Trump es un negacionista del cambio climático, lo que significa frenar la lucha para evitar y retardar ese fatalismo. Y manifiesta una gran complacencia con los autócratas y ultraderechistas que van apareciendo en las diferentes elecciones. En Europa vemos cómo el extremismo derechista está instalado con Orbán en Rumanía y se extiende con fuerza por otros países como en Francia donde el populismo extremista de Le Pen encabeza los sondeos. La extrema derecha se consolida en Alemania y en Holanda y crece de manera alarmante en Bélgica y Suecia. Soplan malos vientos para la democracia en este año de saturado de citas electorales.

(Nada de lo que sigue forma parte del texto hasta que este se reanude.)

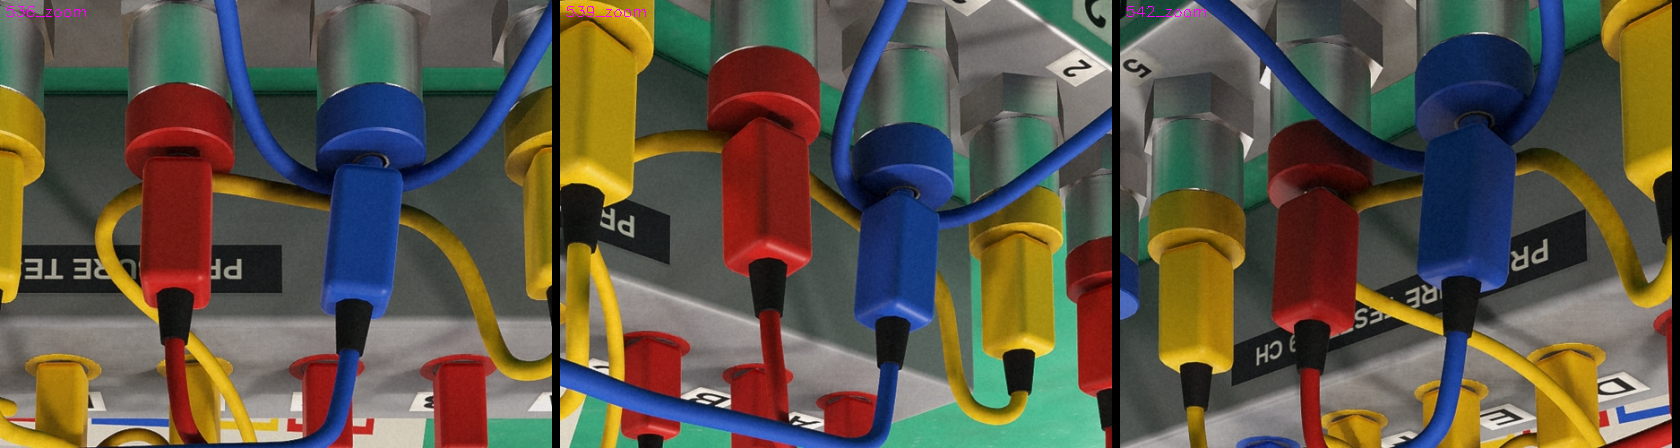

Todo indica que al terminar el año, la mayoría de los habitantes del planeta corren el riesgo de terminar diciembre bajo regímenes extremistas o dictatoriales. Es cierto que hay excepciones como Brasil y Polonia. En Brasil, Lula da Silva le ganó el pulso al populista ultra Bolsonaro y en Polonia triunfaron las tesis europeístas de Donald Tusk. No ocurrió lo mismo en Argentina, el enloquecido ultraliberal, Milei consiguió instalarse en la Casa Rosada. En Salvador, el implacable Nayib Bukele consiguió un segundo mandato, barriendo a sus rivales con el discurso de la seguridad a cualquier precio. Se vanaglorió de haber desterrado las bandas delincuentes, encarcelando a 76.000 personas, la mayoría sin ninguna galería procesal. No contempló otros métodos como el apoyo a los marginados que terminarían en la delincuencia. En la galaxia roja, el presidente Maduro trata de frenar la próxima cita electoral y de no lograrlo trata de impedir presentarse a sus más sólidos competidores. 

En Nicaragua, el presidente Daniel Ortega encarcela o expulsa del país a todo aquel que se le oponga, ya sea obispo o exministro sandinista. Está haciendo buena la dictadura de Tachito Somoza a la que combatió con éxito.

¿A qué se debe esta fascinación por la ultraderecha? Hay varios factores, entre ellos, la incertidumbre, el miedo a las grandes mutaciones y a las corrientes migratorias con sus costumbres y religiones opuestas. Todo esto enciende los fuegos de la xenofobia. En muchas ocasiones los demócratas y tolerantes no logran hilvanar un discurso alternativo eficaz para frenar a los extremistas.